With its efficacy in the treatment of coronary ISR, implementation of DEB technology for the treatment of renal artery ISR is extremely appealing. Certainly, differences in the local flow pattern and shear stress magnitude influence the ultrastructure of different arteries in the same individual and the progression and composition of atherosclerotic plaques . However, despite that ISR in renal artery continues to occur beyond the 6-month window typically characterizing bare-metal stent restenosis in the coronary circulation, in both vascular territories, ISR appears to depend on a common pathophysiologic mechanism leading to neointimal hypeplasia .
On the other hand, ISR in renal arteries may be characterized by a greater amount of neointima due to the generally larger diameter of these vessels compared to coronary arteries, potentially hampering the efficacy of DEB treatment in vessels with a caliber greater to the average diameter of coronary arteries where this technology has proved to be effective. However, ISR is associated with smaller renal artery diameters thus making this limitation virtually pointless . Also, the excellent results of DEB treatment of ISR involving femoral arteries further support the use of DEB in the treatment of ISR independently from the size of the artery .

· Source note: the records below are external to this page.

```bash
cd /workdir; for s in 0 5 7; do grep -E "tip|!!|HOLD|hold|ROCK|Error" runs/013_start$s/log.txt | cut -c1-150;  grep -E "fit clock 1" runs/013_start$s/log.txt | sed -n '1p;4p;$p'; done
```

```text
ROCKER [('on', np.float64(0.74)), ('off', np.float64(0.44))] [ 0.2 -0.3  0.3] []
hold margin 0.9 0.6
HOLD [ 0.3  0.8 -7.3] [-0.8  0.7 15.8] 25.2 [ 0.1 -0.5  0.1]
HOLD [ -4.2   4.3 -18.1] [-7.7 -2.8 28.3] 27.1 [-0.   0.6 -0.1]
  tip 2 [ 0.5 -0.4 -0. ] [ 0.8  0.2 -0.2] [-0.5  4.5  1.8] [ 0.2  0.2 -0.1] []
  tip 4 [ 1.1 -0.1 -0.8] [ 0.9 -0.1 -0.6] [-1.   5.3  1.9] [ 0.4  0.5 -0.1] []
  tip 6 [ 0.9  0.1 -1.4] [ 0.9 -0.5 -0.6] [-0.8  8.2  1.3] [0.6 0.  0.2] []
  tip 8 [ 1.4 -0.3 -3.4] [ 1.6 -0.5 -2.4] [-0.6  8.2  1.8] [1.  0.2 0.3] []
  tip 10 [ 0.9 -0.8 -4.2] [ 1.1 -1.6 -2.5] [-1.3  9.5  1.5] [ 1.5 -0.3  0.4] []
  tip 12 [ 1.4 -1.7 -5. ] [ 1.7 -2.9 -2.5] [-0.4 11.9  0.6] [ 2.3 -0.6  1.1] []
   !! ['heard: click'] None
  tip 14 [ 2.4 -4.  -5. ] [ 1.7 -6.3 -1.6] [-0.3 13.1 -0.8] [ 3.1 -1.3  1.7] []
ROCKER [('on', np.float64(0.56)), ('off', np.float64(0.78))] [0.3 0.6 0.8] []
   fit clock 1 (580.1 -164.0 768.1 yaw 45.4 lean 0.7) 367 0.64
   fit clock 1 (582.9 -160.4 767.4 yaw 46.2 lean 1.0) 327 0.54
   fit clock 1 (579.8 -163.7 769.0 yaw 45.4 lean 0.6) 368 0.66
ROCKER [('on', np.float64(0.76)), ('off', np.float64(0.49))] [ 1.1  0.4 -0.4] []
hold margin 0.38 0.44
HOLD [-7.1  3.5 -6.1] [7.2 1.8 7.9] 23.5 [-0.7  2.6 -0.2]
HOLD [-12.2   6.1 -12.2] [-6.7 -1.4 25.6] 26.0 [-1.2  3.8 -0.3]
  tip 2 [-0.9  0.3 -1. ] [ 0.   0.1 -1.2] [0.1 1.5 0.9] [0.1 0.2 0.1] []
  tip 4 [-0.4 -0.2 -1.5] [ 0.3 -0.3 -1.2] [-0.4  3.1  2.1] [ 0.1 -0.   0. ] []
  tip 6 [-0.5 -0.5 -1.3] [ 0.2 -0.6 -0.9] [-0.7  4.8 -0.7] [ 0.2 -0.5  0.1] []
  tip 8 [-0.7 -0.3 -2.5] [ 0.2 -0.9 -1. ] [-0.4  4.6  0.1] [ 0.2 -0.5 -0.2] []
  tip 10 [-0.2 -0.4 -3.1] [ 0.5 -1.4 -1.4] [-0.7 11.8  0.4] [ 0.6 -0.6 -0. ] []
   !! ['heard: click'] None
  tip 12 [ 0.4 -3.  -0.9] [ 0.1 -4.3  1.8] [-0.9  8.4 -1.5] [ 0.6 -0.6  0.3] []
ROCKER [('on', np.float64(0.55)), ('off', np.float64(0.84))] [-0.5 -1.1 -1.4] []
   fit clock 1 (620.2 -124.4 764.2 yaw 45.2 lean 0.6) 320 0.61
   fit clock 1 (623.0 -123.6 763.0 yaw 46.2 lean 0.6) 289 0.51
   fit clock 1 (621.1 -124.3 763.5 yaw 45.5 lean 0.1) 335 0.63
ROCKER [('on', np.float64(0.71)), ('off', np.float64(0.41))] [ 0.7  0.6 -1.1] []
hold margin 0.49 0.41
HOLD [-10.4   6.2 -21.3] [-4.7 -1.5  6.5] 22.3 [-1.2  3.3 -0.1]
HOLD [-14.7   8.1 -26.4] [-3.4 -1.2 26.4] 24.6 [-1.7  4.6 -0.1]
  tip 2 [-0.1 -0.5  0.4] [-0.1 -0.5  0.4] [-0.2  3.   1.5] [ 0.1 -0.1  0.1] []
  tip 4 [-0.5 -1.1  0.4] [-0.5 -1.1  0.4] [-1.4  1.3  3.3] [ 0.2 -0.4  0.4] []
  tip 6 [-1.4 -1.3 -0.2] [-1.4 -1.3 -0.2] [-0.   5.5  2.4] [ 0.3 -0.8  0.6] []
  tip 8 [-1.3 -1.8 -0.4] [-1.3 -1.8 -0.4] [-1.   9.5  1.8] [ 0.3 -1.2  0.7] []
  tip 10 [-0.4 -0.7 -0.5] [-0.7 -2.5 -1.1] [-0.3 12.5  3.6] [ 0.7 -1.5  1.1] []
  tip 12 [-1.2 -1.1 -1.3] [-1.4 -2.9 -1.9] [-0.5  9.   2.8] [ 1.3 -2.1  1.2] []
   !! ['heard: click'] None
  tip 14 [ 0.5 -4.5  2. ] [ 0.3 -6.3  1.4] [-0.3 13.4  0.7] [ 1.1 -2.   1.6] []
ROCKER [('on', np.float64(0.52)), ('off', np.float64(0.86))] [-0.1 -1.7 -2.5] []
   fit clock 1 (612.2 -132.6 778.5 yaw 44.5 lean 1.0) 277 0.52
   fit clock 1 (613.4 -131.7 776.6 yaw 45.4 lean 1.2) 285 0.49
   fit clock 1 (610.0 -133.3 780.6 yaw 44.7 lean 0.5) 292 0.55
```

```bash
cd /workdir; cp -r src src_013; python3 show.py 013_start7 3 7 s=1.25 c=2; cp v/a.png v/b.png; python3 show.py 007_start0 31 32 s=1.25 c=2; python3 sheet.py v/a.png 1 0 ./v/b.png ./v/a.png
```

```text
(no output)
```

The mechanism of action of DEB relies on the rapid and homogenous diffusion of the antiproliferative agent paclitaxel to the vessel wall during a 30- to 60-second inflation without the harm of a new metallic layer . A molecular binder on the surface of the DEB prevents paclitaxel loss during balloon tracking while enhancing drug transfer. The DIOR II generation implements Shellac as a binder, which is a natural bioadhesive polymer. Paclitaxel persists in the vessel wall at an effective concentration for a couple of weeks allowing inhibition of vascular smooth muscle cell proliferation during the period of the biological response to the barotrauma caused by balloon inflation . Precisely, paclitaxel acts by binding to cellular microtubules thus stabilizing their structure between the mitosis’ metaphase and anaphase thus inducing cellular death .

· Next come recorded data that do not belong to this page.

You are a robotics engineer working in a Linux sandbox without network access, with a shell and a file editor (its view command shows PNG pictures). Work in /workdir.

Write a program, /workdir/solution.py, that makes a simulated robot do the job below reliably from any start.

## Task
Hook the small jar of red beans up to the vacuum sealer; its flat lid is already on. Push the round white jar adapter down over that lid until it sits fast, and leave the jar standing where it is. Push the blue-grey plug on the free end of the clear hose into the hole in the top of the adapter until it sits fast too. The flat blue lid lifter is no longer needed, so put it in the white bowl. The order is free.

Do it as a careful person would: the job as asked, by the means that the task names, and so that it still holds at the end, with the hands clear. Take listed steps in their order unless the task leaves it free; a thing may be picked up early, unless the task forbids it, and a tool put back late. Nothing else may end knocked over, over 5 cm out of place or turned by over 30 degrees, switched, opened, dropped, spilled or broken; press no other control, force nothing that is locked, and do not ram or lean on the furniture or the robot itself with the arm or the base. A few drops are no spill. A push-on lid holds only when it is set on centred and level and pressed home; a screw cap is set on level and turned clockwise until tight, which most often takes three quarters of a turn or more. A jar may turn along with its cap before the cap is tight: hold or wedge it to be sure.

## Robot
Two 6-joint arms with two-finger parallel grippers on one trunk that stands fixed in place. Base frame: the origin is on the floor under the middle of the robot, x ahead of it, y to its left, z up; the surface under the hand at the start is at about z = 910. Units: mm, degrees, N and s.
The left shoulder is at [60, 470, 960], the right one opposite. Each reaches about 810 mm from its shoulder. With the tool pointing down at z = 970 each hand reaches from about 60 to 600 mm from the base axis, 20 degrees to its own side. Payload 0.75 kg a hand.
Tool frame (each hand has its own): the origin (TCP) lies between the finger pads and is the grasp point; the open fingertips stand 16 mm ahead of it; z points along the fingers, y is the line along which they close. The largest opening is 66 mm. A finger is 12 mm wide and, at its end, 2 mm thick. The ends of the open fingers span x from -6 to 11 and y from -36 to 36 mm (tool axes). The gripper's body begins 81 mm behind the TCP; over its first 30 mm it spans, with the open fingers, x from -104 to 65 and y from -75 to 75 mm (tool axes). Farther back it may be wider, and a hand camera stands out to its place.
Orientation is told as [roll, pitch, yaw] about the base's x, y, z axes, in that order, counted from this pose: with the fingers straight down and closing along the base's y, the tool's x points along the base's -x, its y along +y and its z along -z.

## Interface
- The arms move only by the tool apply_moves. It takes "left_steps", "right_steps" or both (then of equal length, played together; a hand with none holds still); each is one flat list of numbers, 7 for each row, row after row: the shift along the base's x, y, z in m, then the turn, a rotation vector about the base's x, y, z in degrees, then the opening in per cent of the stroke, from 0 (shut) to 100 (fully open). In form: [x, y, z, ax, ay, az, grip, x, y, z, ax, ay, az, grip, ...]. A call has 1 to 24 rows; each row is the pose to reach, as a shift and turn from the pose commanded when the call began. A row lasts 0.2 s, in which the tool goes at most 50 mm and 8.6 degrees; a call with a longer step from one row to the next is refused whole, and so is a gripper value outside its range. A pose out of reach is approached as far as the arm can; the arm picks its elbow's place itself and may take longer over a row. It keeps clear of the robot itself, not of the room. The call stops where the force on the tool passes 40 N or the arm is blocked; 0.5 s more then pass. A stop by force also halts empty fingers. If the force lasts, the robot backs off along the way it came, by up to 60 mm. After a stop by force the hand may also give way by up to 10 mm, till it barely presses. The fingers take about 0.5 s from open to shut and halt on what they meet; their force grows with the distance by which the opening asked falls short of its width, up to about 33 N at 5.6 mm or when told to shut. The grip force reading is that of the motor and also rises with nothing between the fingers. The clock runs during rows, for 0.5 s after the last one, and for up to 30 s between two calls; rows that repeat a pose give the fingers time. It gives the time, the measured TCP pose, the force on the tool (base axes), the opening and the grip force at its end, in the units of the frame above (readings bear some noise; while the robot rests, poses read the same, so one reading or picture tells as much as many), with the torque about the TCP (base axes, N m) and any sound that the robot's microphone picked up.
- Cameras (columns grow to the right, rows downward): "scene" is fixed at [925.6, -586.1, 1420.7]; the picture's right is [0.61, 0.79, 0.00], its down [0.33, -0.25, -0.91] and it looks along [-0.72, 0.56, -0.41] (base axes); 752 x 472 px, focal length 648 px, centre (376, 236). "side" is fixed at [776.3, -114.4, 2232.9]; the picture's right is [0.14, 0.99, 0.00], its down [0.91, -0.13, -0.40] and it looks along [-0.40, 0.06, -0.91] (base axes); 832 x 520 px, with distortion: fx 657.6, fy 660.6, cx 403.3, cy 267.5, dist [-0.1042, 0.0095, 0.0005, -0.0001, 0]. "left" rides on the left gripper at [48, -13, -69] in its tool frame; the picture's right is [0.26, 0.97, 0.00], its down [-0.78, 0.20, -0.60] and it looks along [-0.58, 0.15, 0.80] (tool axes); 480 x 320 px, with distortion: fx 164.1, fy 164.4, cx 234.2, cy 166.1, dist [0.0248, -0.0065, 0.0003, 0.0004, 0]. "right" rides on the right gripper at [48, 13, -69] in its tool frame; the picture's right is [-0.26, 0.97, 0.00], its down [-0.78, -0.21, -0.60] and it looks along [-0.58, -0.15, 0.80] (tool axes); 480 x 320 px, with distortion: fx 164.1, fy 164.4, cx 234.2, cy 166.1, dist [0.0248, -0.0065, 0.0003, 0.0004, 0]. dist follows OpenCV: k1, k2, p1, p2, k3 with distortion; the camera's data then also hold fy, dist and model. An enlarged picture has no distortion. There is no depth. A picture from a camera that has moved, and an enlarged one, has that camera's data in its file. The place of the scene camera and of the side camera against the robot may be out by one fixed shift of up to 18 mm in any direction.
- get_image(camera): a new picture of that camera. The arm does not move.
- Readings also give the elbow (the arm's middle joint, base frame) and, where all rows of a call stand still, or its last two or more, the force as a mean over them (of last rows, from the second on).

To pursue good long-lasting results, optimal lesion preparation prior to DEB angioplasty is considered crucial. To this aim we used a novel device, namely the VIBE catheter, consisting of a semi-compliant balloon mounted a few millimeters distally to a 20-MHz electronic ultrasound transducer, thus allowing for IVUS-targeted balloon inflation with a single catheter. Moreover, optimal imaging of the implanted stent was also crucial to allow effective DEB angioplasty, since no manufacturer had produced a DEB suitable for typical sizes of renal arteries at the time the case has been performed.